— Год.
— Э-э, непростительно, непростительно. Вам, молодому человеку. — Он посмотрел на черную рубашку и светлые вельветовые джинсы Бориса, сидевшие по-современному красиво на нем, на его прическу, говорившую о том, что он следит за модой и не лишен вкуса, на весь общий облик его, по которому в нем скорее можно было признать венца, чем советского гражданина (что, впрочем и располагало к нему Белецкого). — Вам рано еще зарываться в бумаги.
— Нет, я кое-что слышал, — вынужден был признаться Борис. — Но... вы так интересно рассказываете.
— Интерес не в том, как я рассказываю: сам материал интересен. С этими конюшнями, между прочим, если вы не знаете, — опять начал Белецкий, как будто ответ Бориса вполне удовлетворил его, — связана ошибка нашего гениального Толстого. Помните, в «Войне и мире» есть такая сцена, когда император Александр вместе с императором Францем подъезжают на Праценских высотах к Михаилу Илларионовичу Кутузову, и Александр спрашивает фельдмаршала: «Что же вы не начинаете, Михаил Ларионович?.. Ведь мы не на Царицыном Лугу, где не начинают парада, пока не придут все полки». Может быть, немного и не так, цитирую по памяти, — добавил он, извиняясь. — А Кутузов иронически: «Потому и не начинаю, государь, что мы не на параде и не на Царицыном Лугу». — И Белецкий, ссылаясь на австрийцев, которые-де обнаружили это, рассказал о том, как Толстой, любивший во всем следовать правде, неправильно будто бы изобразил императора Франца, посадив его на вороную лошадь, тогда как австрийские императоры, и это было их гордостью и престижем, ездили только на белых. — Не знал, видимо, — сказал он о Толстом. — А может, что-то хотел сказать свое этим, чего мы не можем уловить. Во всяком случае, любопытно, не правда ли?

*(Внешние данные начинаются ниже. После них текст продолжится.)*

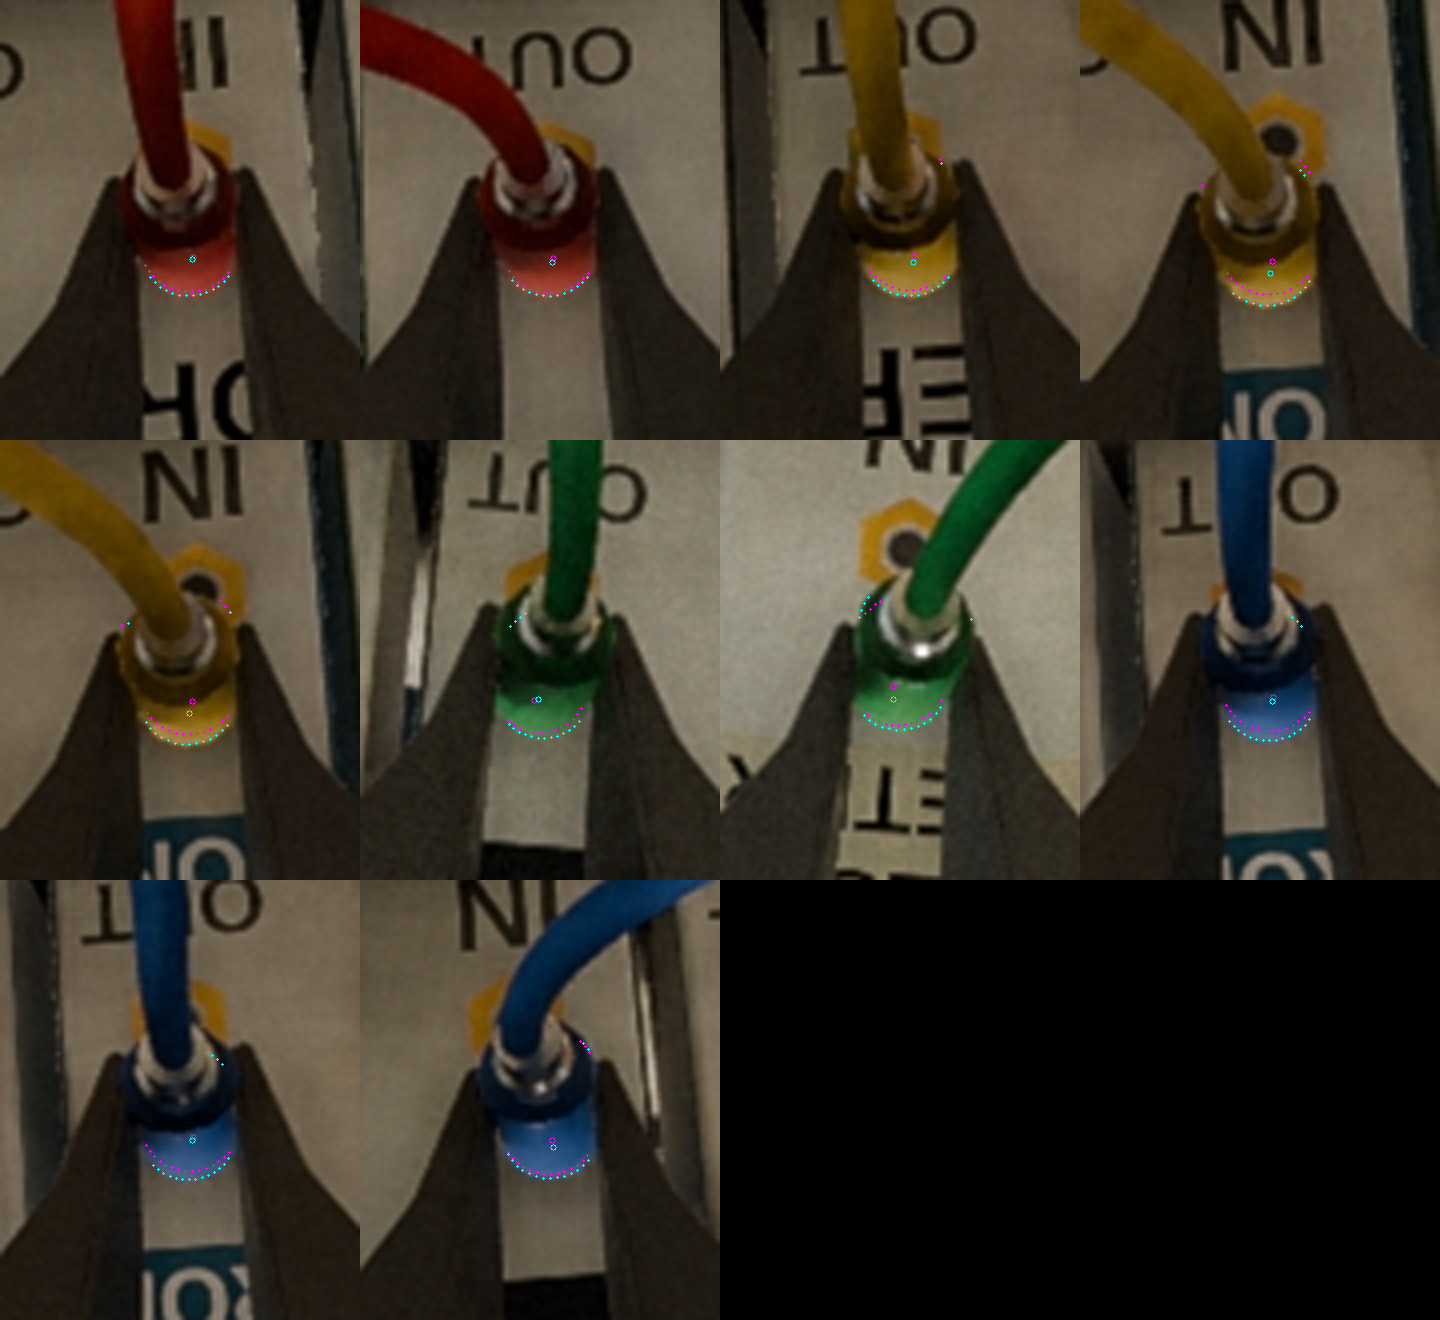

— Как вы все помните? — удивился Борис.
— Ну, милый мой, — возразил Белецкий, переходя на «ты» с Борисом от той душевной расположенности, какую все более испытывал к нему. — Простительно не помнить Библии, но непростительно для русского человека не знать Толстого. Это величие и гордость наша, — чуть помолчав, добавил он.
Они прошли мимо монумента, воздвигнутого на одной из площадей Вены в честь советских воинов-освободителей. На гранитных плитах его были высечены наименования частей, бравших Вену, и Борис невольно, как он делал всегда, на минуту остановившись перед монументом, отыскал глазами и прочитал название части, которой в те годы командовал его тесть, молодой генерал Егоров. Хотя отец Бориса был фронтовикам, был одним из тех тружеников солдат, на ком лежала тяжесть войны, но крестьянский вид отца, его колхозные и домашние заботы, его разговоры о земле и жизни никак не связывались у Бориса с войной, подвигами и утратами, тогда как тесть в своем генеральском мундире и с целою лопатой орденских планок на груди, — тесть с его теперешней службой и разговорами был как бы постоянным живым напоминанием о тех былых сражениях, о которых Борис знал лишь по фильмам и книгам. Он не вполне понимал того чувства, какое возникало в нем, когда он подходил к монументу; ему казалось, что он только вспоминал о тесте и шутливо будто брошенной им фразе: «Для того и головы клали, чтобы вы могли свободно ходить по этим городам», на которую Борис в день отъезда сюда даже будто не обратил внимания и забыл о ней, но совсем не шутливый смысл которой как раз и заставлял его теперь задумчиво останавливаться перед монументом.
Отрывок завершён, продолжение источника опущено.